Rekonstruksi luar adalah rekonstruksi yang dilakukan terhadap dua bahasa kerabat atau lebih untuk menemukan bentuk-bentuk protonya. Rekonstruksi dalam adalah rekonstruksi yang dilakukan dalam satu bahasa untuk mendapatkan bentuk-bentuk tuanya. Rekonstruksi dalam berupa adanya alomorf, netralisasi, reduplikasi, dan adanya bentuk inflasi. Secara deskriptif dijelaskan bahwa bentuk-bentuk itu bervariasi karena lingkungan yang dimasukinya. Berdasarkan prosedur-prosedur tertentu lalu ditetapkan bahwa ada satu morfem untuk masing-masing kelompok variasi bentuk, sedangkan ketiga bentuk dari setiap satuan disebut alomorf. Dalam bahasa Lamalera kata-kata kerja yang berakhir pada vokal /e/ dan /o/ secara deskriptif akan berubah menjadi /i/ dan /u/. Netralisasi, biasanya dikatakan bahwa konsonan /b/, /d/, /g/ secara deskriptif mengalami proses netralisasi pada posisi akhir dan diganti dengan konsonan /p/, /t/, /k/.

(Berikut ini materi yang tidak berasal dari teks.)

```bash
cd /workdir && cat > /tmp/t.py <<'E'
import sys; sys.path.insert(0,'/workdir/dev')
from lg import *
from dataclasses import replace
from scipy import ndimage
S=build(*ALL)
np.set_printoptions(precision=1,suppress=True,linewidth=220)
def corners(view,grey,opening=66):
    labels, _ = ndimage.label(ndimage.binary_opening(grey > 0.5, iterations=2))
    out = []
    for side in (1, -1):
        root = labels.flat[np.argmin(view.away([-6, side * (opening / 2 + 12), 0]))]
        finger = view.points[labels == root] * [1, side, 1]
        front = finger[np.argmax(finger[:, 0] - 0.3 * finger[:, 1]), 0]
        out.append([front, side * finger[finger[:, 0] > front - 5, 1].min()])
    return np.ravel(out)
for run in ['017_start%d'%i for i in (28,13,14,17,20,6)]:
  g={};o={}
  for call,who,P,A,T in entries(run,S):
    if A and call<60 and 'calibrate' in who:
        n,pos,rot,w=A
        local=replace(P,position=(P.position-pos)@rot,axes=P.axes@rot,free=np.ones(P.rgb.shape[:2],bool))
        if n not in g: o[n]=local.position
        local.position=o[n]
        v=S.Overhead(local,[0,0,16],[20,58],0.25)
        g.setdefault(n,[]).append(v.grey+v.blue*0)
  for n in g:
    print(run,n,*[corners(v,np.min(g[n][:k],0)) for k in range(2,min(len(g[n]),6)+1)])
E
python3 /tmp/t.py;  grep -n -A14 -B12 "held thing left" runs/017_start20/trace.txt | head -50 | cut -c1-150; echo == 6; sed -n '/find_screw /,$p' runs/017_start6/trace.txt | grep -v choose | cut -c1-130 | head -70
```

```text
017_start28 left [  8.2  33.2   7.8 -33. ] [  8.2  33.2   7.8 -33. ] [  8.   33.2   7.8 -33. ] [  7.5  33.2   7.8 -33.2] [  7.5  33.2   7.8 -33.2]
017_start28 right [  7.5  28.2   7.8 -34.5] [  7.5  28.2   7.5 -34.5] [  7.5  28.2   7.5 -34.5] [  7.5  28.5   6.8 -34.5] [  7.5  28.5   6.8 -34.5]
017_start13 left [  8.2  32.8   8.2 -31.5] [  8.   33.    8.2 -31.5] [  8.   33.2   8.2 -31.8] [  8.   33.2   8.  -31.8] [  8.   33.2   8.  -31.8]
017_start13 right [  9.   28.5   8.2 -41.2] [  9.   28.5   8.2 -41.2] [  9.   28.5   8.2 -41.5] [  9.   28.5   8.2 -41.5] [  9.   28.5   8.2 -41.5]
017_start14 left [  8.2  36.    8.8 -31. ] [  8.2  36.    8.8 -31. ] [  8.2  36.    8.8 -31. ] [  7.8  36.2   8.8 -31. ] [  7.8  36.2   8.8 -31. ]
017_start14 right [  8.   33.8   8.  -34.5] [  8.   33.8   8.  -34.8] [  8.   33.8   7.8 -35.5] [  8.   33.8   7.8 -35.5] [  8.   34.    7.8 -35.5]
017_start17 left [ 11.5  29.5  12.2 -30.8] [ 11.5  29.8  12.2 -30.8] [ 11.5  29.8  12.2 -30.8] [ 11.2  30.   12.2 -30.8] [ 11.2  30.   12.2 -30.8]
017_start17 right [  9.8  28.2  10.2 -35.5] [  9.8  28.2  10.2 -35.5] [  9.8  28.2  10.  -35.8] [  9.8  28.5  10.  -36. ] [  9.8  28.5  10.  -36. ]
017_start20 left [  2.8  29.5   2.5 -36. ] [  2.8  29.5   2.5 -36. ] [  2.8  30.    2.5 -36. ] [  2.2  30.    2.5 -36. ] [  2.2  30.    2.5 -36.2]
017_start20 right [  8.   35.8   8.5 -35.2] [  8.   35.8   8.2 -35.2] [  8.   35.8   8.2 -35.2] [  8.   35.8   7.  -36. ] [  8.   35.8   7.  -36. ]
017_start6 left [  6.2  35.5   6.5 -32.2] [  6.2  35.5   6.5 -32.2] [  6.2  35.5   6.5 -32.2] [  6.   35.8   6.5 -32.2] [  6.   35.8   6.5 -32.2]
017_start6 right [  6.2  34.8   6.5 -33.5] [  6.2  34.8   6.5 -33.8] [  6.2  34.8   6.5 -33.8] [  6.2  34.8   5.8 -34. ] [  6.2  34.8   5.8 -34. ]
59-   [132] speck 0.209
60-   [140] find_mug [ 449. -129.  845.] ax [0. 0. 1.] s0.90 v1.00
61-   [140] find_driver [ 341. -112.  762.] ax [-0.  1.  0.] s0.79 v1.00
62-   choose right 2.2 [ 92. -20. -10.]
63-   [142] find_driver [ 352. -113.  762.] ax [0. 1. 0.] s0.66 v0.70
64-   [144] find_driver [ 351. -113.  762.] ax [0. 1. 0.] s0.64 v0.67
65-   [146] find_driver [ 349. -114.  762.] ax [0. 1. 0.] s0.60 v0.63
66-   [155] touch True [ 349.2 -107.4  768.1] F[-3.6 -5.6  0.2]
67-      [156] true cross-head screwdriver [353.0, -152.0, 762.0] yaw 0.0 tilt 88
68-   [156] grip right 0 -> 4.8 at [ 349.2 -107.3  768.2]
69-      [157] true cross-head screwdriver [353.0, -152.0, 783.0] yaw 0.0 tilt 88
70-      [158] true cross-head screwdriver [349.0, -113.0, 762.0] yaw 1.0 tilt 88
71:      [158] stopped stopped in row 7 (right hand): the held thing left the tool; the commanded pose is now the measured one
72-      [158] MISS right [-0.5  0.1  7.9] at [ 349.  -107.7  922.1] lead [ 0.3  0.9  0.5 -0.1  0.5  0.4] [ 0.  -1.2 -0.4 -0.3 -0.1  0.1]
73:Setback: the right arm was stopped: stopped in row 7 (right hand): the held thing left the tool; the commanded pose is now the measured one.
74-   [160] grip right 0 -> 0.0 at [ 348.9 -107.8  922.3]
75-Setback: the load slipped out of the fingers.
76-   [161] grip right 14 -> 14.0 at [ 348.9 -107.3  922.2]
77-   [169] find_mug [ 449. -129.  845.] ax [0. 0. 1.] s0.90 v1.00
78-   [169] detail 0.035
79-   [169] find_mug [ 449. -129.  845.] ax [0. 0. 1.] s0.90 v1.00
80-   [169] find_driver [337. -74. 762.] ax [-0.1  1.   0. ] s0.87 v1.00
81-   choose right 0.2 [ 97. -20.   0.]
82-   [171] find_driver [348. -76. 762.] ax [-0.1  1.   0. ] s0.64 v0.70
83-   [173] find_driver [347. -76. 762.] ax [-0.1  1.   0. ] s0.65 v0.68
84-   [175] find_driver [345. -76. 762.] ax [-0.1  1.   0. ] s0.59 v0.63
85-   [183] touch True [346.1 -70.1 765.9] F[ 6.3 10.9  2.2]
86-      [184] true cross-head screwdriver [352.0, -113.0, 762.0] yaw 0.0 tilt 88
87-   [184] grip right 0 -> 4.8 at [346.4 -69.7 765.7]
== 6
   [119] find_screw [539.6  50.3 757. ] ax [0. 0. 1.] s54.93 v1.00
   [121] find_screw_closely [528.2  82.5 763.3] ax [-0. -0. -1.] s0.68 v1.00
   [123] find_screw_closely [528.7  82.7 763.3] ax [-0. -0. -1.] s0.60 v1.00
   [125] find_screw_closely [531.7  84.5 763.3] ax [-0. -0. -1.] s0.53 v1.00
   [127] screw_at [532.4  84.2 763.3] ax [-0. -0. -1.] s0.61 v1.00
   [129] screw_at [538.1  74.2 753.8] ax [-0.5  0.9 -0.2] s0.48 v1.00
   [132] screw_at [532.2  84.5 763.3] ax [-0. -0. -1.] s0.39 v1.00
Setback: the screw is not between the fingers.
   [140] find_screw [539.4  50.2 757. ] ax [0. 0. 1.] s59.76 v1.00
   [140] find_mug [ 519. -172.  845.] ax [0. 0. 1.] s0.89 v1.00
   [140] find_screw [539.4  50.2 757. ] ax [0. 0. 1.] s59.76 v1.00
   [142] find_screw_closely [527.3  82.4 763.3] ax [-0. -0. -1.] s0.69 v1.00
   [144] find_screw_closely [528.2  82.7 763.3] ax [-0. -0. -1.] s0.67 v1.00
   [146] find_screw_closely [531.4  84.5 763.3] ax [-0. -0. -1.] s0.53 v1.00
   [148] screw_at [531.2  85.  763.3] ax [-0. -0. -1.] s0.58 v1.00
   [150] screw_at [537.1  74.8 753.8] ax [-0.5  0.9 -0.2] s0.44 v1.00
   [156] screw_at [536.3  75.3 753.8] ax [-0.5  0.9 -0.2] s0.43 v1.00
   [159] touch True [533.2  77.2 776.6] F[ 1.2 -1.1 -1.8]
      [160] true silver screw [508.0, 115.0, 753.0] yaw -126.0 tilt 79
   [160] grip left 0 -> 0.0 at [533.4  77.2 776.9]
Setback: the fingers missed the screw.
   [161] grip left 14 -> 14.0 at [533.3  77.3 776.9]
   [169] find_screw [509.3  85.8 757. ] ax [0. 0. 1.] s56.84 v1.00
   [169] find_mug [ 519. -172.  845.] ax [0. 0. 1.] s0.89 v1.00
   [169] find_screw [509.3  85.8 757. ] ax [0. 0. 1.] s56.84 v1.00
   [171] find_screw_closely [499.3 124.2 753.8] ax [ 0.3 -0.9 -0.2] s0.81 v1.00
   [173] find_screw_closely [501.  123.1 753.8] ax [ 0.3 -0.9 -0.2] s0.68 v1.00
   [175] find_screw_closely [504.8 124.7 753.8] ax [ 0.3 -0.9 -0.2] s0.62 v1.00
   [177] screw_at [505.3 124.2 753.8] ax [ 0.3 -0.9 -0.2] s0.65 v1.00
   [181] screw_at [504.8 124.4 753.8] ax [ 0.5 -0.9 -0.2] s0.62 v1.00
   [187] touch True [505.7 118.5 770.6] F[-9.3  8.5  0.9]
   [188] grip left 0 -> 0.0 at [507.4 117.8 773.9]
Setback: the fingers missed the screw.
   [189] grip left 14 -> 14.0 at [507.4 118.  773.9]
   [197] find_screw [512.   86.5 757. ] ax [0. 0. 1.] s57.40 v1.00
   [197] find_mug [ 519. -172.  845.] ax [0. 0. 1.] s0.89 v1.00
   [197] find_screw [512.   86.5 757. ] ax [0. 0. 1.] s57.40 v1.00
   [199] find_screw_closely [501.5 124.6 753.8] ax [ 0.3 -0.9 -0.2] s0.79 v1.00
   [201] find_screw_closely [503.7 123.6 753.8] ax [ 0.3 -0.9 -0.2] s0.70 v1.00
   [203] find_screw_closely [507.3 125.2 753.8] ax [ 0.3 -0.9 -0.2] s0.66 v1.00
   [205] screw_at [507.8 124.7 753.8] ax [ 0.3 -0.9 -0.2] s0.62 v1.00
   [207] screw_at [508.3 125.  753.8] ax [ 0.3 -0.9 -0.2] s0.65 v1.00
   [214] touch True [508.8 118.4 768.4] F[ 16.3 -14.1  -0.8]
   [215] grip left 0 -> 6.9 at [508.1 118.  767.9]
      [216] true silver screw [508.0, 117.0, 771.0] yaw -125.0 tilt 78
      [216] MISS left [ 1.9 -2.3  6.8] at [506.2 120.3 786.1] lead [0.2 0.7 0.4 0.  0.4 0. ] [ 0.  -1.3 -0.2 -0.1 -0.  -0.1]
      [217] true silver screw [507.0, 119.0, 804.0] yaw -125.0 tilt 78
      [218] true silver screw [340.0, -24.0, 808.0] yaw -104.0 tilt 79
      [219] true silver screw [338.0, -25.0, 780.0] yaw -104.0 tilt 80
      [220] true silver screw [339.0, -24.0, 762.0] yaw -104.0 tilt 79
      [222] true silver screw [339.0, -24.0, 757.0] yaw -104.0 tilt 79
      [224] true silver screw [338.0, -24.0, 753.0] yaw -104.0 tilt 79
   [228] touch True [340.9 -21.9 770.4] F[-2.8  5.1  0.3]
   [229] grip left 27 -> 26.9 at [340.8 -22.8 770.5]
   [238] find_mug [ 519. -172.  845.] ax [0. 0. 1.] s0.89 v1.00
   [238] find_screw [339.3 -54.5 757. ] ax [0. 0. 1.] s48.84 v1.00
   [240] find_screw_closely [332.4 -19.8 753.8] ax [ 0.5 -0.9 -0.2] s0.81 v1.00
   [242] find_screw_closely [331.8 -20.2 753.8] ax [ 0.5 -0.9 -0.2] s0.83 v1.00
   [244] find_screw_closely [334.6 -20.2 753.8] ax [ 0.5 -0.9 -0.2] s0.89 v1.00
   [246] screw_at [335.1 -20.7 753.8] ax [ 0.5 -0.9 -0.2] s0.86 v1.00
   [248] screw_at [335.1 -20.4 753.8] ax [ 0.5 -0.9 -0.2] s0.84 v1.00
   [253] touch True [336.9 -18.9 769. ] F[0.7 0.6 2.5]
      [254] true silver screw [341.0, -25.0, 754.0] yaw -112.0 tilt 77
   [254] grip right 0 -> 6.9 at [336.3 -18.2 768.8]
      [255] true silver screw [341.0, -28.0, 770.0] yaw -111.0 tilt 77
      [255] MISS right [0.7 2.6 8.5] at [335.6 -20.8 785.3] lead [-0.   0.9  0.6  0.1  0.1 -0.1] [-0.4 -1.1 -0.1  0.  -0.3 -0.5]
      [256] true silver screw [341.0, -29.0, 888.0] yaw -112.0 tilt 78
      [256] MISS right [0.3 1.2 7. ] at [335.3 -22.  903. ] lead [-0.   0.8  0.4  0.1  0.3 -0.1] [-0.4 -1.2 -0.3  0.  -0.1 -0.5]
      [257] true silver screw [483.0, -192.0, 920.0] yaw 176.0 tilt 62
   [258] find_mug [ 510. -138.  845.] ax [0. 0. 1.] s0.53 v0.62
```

Reduplikasi merupakan peristiwa atau gejala lain dalam bahasa yang dapat dipergunakan untuk mengadakan rekonstruksi dalam. Dalam bahasa Melayu (dan Indonesia) reduplikasi ini melemahkan vokal pada suku kat awal menjadi /ә/. Hal ini terjadi sebagai akibat dari tekanan kara yang ditempatkan pada suku kedua dari akhir. Dengan demikian rekonstruksi untuk kata-kata tersebut adalah: *ta-tangga, *la-lebi *lu-tuhur, dan sebagainya. Jadi vokal mana pun yang muncul, selalu dilemahkan menjadi /ə/. Bentuk infleksi misalnya kata kêruks ‘bentara’ dengan genitif kerūkos, di mana konsonan /k/ tidak mengalami perubahan. Dengan demikian dapat ditetapkan bahwa kata thriks memang berasal dari bentuk *thrikh, yang merupakan perkembangan yang lebih jauh dari kata Proto Indo-Eropa dhrigh-

Rekonstruksi hanya bisa berhasil baik pada unsur-unsur terlepas seperti fonem proto dan morfem proto. Penyelidikan membuktikan bahwa dalam bahasa sanksekerta telah terjadi banyak perubahan. Bahasa Sanksekerta tidak bisa dianggap sebagai pantulan (refleksi) dari bahasa Proto Indo-Eropa. Itulah yang menyebabkan fonem-fonem proto dalam rekonstruksi lebih dekat ke bahasa Sanksekerta. Mengadakan rekonstruksi (fonemis dan morfemis) pada prinsipnya merupakan suatu usaha untuk menelusuri kembali jejak perpisahan.

DAFTAR PUSTAKA

Keraf, Gorys. 1996. Linguistik Bandingan Historis. Jakarta: PT Gramedia Pustaka Utama.